Laurence Freeman continues in Jesus the Teacher Within to stress the impossibility of knowing Jesus with our mind; instead we need to enter into the depth of our being and know him with our heart: “Discovering Jesus’ identity for us is not achieved through intellectual or historical enquiry. It happens in the opening to our intuitive depths, to deeper and more subtle ways of knowing and seeing than we are accustomed to. This is prayer…an entry into an inner space of silence, where we are content to be without answers, judgements and images. …It is the indefinable silence at the heart of the mystery of Jesus that ultimately communicates his true identity to those who encounter it.” (p.30/32)

Prayer is the gateway to true knowledge of Jesus – and thus of our true nature – and through him of God. For that journey, that “journey of awakening” to reach its intended end, meditation leading to contemplative prayer is indispensable. It helps us to descend to the centre of our being, where we discover, “in relationship and in the communion of the Spirit, who Jesus is.”  (p. 213).

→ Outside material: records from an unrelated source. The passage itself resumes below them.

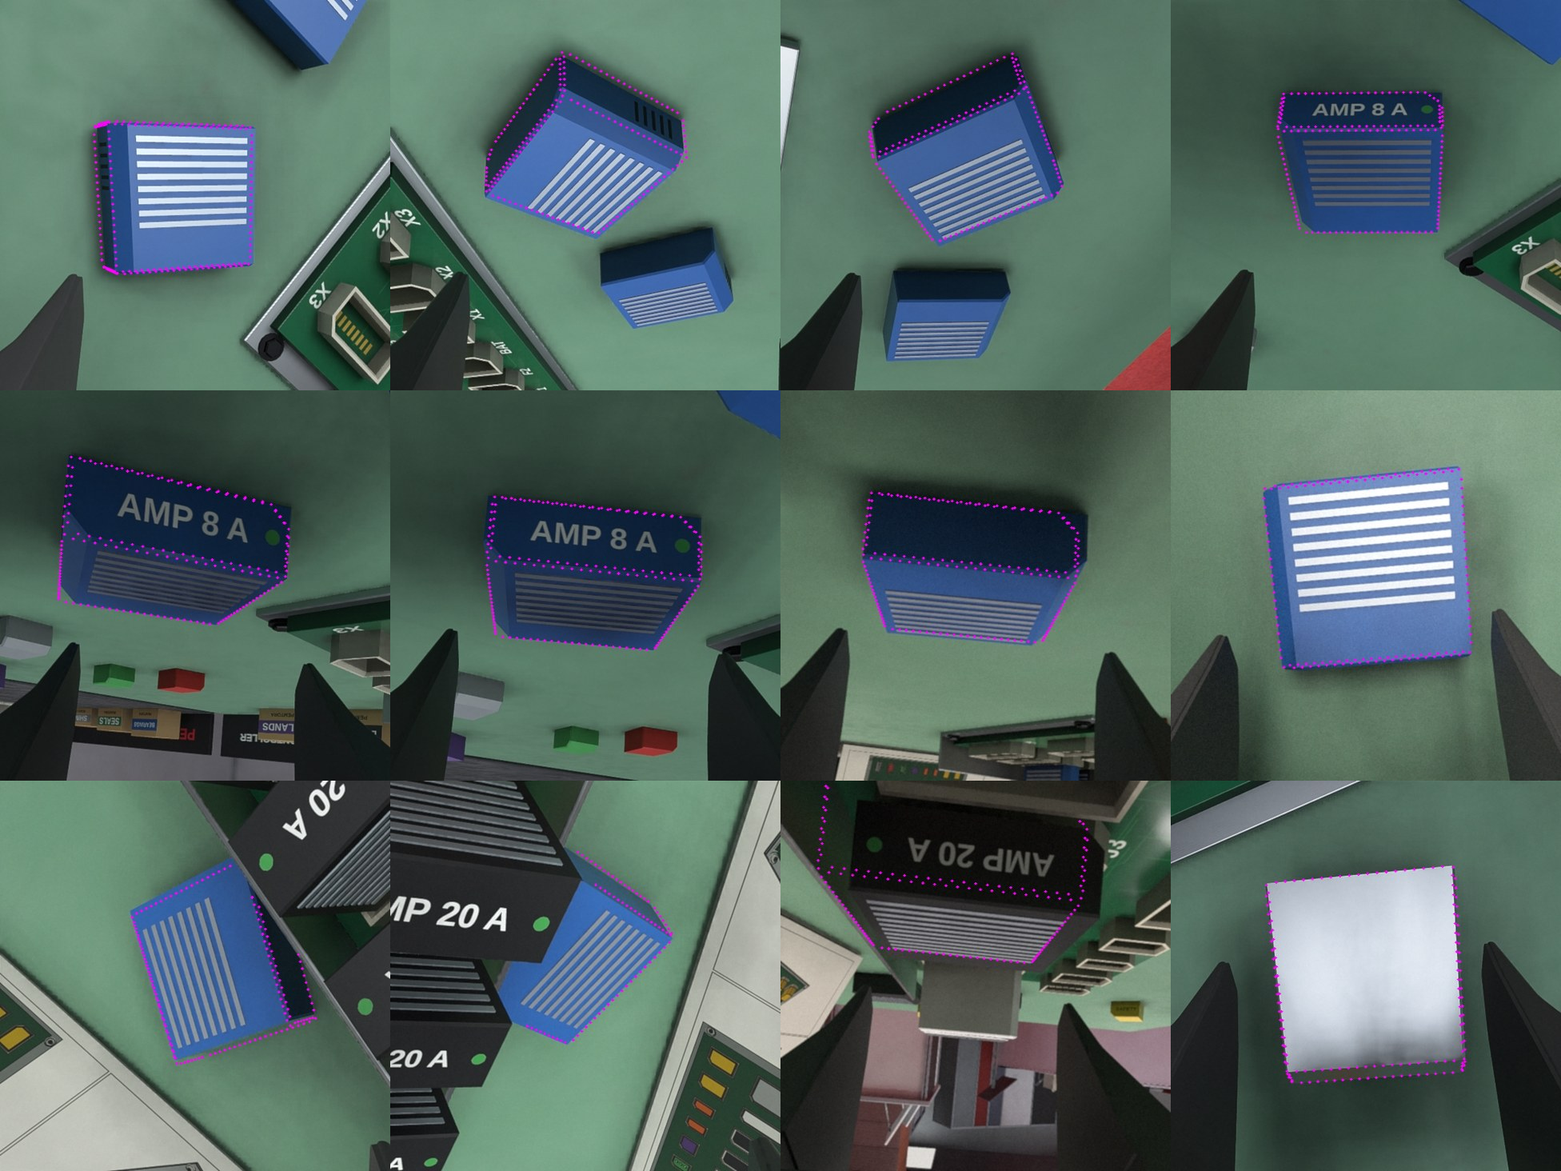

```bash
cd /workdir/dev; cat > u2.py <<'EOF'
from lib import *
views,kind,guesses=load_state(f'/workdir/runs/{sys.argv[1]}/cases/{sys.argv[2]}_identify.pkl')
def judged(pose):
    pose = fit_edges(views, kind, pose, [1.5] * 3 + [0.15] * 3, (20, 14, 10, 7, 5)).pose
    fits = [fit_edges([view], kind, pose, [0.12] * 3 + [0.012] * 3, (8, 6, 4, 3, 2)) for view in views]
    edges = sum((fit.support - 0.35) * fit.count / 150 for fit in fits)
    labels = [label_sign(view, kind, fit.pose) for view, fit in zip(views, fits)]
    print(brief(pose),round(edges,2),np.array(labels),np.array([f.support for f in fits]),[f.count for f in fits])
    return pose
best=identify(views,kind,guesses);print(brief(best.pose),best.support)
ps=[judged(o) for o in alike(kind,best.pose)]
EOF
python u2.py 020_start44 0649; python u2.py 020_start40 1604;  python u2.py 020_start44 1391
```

But meditation does more than that: “By meditation I mean not just the work of pure prayer but the whole life-field of self-knowledge which it drives”. (p.242) In the silence of ‘pure prayer’ we are given insights by grace that help us to discover the wounds that block us from awareness of our true being,  help us to become aware of our ‘shadow’. But at the same time contemplative prayer increases the deep, intuitive knowledge that the loving spirit of Christ is working within us, encouraging us to accept ourselves as we are, as He does. And so He heals our wounds and brings us to wholeness. Laurence Freeman once more highlights that “It is essential to Christian faith that we listen to Jesus with such unclouded attention that we lose ourselves…..thus he becomes….a ‘door’ that leads to self-knowledge.”(p.42)

It is important to remember what type of prayer we are talking about. We are talking about deep silent contemplative prayer not prayer, when we are “merely performing or mouthing a set ritual.”(p.34) No-one expressed it better than T.S.Eliot in the Four Quartets:

You are here to kneel

Where prayer has been valid.

And prayer is more

Than an order of words, the conscious occupation

Of the praying mind, or the sound of the voice praying.

 

Laurence Freeman continues by saying: “Jesus is an indispensable force in the achievement of any authentic spirituality. Even though most people have problems with the church – as do most church-goers themselves – the person of Jesus is one of the constant beacons guiding humanity beyond egotism and the violence of despair towards the higher goals it continuously sets for itself of kindness and serenity.” (p. 15) In our time many tend to throw out the baby with the bathwater, but “To ignore Jesus because of the imperfections of the churches is a foolishness of tragic dimension…..Christianity on the other hand, must be transformed.”(p.241)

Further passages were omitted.